ECLI:NL:GHSHE:2020:3892

Gerechtshof 's-Hertogenbosch

Datum uitspraak
15 december 2020
Publicatiedatum
16 december 2020
Zaaknummer
200.273.914_01
Instantie
Gerechtshof 's-Hertogenbosch
Type
Uitspraak
Procedures
  • Hoger beroep
Vindplaatsen
  • Rechtspraak.nl
AI samenvatting door LexboostAutomatisch gegenereerd

Niet-ontvankelijkheid in hoger beroep wegens onttrekking advocaat en gebrek aan procesvertegenwoordiging

In deze zaak heeft het Gerechtshof 's-Hertogenbosch op 15 december 2020 uitspraak gedaan in hoger beroep. De appellant, vertegenwoordigd door mr. R.J. Laatsman, heeft zich onttrokken van de procedure en heeft geen nieuwe procesvertegenwoordiger gesteld, ondanks herhaalde termijnen. De geïntimeerde, Stichting [de Stichting], vertegenwoordigd door mr. M.P.H. van Wezel, heeft verzocht om arrest te wijzen, aangezien er van de zijde van de appellant geen enkele reactie meer is ontvangen. Het hof heeft vastgesteld dat de appellant niet heeft gereageerd op de oproepen om een nieuwe advocaat te stellen en dat hij geen grieven heeft ingediend tegen het vonnis van de rechtbank Oost-Brabant van 3 oktober 2019. Hierdoor is de appellant niet-ontvankelijk verklaard in het hoger beroep. Tevens is de appellant veroordeeld in de kosten van het hoger beroep, die zijn begroot op € 741,00 aan griffierecht en € 537,00 aan salaris advocaat.
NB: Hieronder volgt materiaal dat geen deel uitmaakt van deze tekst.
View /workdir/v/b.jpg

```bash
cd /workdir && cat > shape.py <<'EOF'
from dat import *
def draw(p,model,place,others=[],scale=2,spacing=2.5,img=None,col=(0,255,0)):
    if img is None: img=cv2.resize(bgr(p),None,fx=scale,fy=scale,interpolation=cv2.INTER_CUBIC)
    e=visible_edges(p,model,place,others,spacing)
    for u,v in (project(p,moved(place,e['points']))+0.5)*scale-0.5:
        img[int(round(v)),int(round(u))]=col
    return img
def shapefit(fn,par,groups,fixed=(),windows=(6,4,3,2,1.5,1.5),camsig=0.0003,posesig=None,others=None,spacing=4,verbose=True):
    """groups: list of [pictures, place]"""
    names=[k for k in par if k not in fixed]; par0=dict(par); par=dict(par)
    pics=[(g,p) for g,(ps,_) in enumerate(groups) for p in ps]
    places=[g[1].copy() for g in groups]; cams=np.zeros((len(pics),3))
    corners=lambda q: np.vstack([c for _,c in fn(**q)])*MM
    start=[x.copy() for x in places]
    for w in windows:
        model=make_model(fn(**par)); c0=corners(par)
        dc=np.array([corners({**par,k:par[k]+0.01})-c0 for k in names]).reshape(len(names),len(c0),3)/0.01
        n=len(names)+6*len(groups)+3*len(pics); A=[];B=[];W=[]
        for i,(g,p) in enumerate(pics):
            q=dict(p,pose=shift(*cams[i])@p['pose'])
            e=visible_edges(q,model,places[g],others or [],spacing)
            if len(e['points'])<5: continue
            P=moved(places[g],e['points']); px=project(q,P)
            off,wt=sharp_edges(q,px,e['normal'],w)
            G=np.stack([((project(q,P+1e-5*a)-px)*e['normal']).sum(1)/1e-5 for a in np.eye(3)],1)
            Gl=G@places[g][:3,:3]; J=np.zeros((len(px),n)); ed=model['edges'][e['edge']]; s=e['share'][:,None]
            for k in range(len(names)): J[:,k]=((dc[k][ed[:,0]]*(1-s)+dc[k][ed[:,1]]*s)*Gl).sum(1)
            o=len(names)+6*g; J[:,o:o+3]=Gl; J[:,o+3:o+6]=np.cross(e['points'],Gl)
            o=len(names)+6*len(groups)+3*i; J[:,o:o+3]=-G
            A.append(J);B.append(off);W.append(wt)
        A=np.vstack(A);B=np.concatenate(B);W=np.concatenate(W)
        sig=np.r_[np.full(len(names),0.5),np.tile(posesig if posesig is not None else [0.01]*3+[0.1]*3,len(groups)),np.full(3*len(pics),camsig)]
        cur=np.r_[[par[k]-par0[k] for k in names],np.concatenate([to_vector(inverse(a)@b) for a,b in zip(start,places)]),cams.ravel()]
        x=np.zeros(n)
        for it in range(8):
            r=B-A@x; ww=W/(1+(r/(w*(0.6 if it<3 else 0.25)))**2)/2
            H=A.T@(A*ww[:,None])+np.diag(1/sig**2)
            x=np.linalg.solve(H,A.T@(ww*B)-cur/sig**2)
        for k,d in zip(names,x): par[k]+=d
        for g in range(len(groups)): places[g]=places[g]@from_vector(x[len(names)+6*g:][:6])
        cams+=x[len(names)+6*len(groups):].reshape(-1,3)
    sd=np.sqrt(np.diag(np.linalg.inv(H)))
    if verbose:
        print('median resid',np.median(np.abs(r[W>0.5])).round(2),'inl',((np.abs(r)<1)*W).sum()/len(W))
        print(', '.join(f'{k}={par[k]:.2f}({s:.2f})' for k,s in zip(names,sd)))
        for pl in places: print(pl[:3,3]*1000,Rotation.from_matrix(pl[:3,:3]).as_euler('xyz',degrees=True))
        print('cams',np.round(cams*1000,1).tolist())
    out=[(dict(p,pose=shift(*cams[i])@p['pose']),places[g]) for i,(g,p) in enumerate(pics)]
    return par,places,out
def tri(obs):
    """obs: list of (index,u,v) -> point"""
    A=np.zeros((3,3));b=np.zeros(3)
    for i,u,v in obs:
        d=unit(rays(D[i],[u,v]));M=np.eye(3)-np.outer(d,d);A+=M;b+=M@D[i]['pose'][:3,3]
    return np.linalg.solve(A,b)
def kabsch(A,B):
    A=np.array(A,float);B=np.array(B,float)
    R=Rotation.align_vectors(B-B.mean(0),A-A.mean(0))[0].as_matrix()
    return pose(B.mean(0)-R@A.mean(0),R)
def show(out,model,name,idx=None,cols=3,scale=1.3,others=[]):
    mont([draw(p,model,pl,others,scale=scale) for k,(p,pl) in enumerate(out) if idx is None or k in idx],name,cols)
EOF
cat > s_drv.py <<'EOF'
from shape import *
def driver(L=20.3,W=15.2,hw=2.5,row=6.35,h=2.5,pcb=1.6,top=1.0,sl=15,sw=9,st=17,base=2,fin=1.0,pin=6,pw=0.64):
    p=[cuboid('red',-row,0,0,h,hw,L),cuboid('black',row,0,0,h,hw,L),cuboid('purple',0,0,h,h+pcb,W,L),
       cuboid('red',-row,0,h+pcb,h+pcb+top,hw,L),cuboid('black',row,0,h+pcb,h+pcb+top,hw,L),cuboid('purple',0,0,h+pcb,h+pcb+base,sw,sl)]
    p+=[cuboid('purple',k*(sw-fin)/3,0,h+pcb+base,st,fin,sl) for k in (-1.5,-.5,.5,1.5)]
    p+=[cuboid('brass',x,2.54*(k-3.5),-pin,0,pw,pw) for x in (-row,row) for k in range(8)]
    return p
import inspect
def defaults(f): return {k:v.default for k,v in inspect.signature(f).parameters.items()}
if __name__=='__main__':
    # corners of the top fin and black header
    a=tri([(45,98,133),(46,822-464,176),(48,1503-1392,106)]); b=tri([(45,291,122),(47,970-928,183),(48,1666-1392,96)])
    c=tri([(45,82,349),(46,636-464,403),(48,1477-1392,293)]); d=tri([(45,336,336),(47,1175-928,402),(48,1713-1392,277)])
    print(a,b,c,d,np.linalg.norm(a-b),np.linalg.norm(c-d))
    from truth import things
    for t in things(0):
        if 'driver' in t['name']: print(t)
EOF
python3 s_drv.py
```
Deze uitspraak is openbaar uitgesproken door de rolraadsheer op 15 december 2020.

Uitspraak

GERECHTSHOF ’s-HERTOGENBOSCH

Team Handelsrecht
zaaknummer 200.273.914/01
arrest van 15 december 2020
in de zaak van
[appellant],
wonende te [woonplaats] ,
appellant,
hierna aan te duiden als [appellant] ,
advocaat: mr. R.J. Laatsman te Oss, (onttrokken)
tegen
Stichting [de Stichting] ,
statutair gevestigd en kantoorhoudende te [vestigingsplaats] ,
geïntimeerde,
hierna aan te duiden als [geïntimeerde] ,
advocaat: mr. M.P.H. van Wezel te Utrecht,
op het bij exploot van dagvaarding van 20 december 2019 ingeleide hoger beroep van het vonnis van 3 oktober 2019, door de kantonrechter van de rechtbank Oost-Brabant, zittingsplaats 's-Hertogenbosch, gewezen tussen [appellant] als gedaagde en [geïntimeerde] als eiseres.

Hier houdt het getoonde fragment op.